Paul Osterman, a professor at the MIT Sloan School of Management, recently wrote an opinion piece in the Wall Street Journal where he offers an explanation for the high price of home health care. With costs of around $20 per hour, understanding why home health care costs so much can hopefully help make it more affordable.

According to Osterman, one reason home health care is so expensive is state-level regulations and poor aide training. Home health aides are classified as “minimum wage people” so nurses are required to perform most medical tasks such as putting in eye drops. Increasing training options for aides and allowing them to complete more tasks could improve the quality of care and improve affordability.

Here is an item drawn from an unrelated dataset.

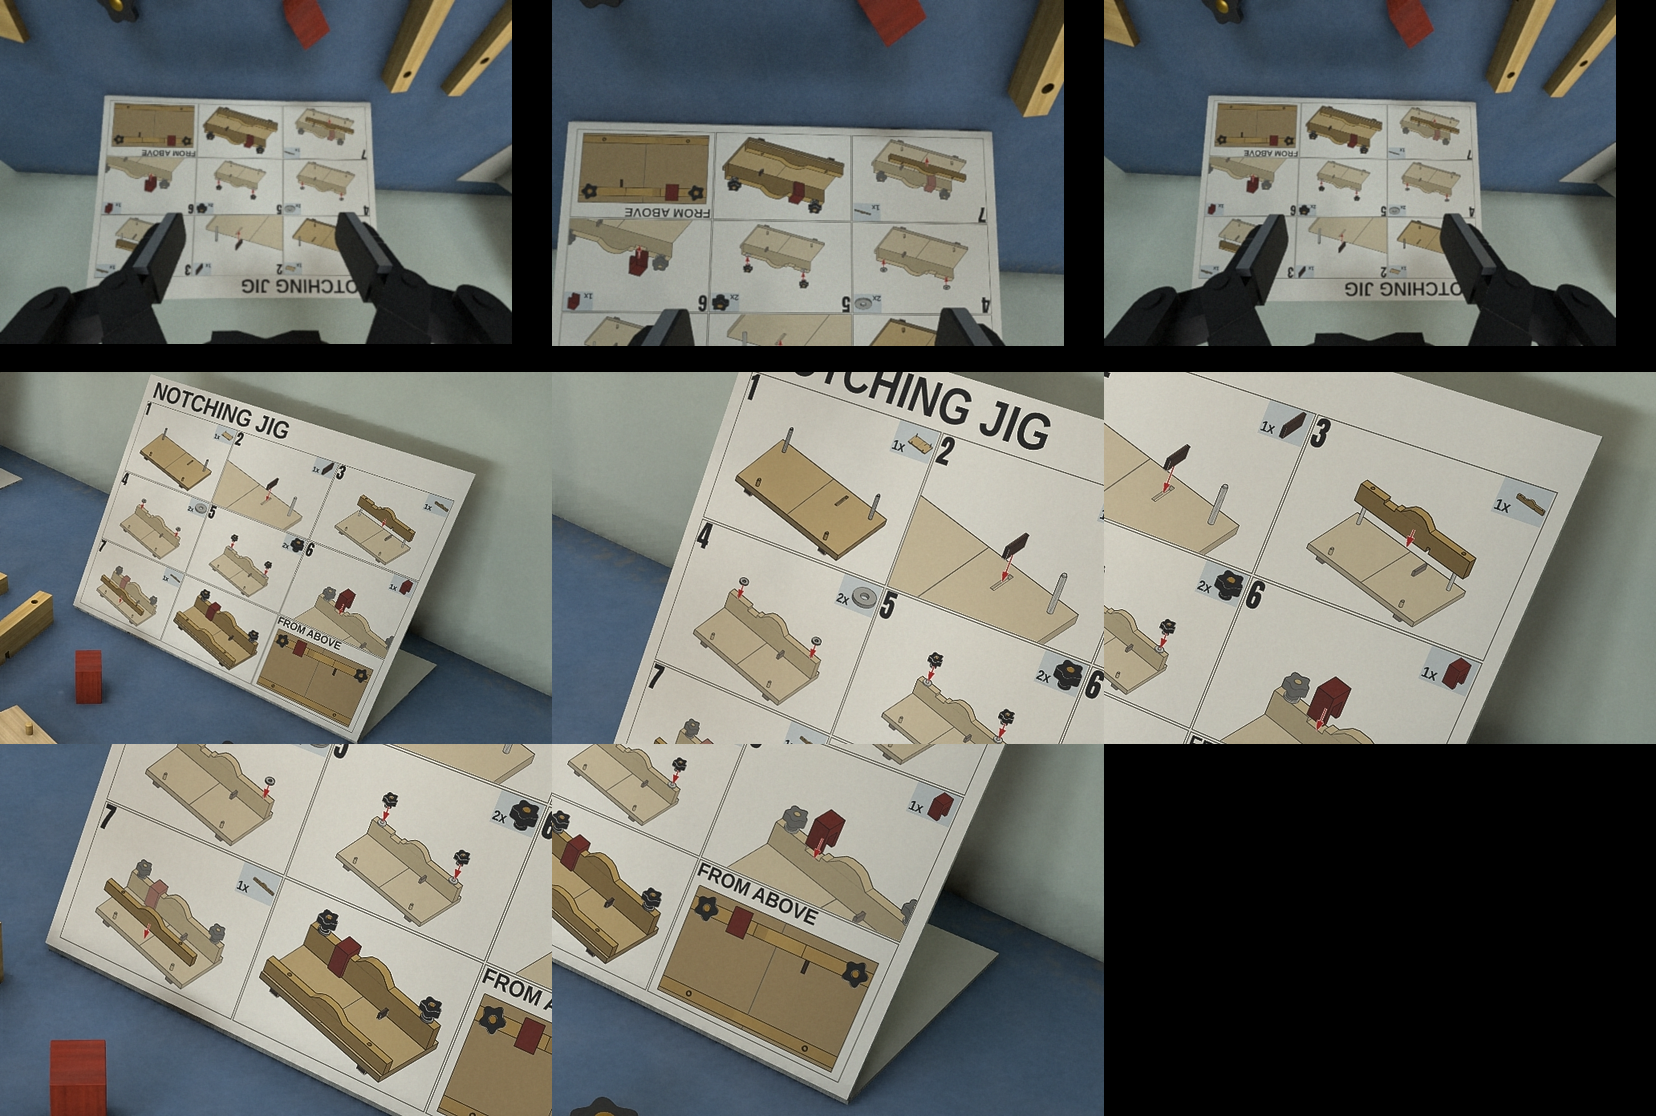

Here is one possible benefit of such a change: “Take hospital readmissions. When elderly people leave the hospital after an acute incident, they often end up readmitted for another costly stay within 30 days. Or they’re sent not home, but instead to an expensive long-term care facility. Home-care aides can improve such transitions. A recent trial program at New York University Hospital found that when aides were trained to work with heart patients upon discharge, the patients were significantly better at maintaining their health.”

New York has also created a classification called “advanced aide” to recognize training in Alzheimer’s and dementia care. Hopefully more training programs and less burdensome regulations can be developed at the state and national level. With 22 million Americans expected to need long-term care by 2030, we need solutions to increase the affordability and availability of all types of care.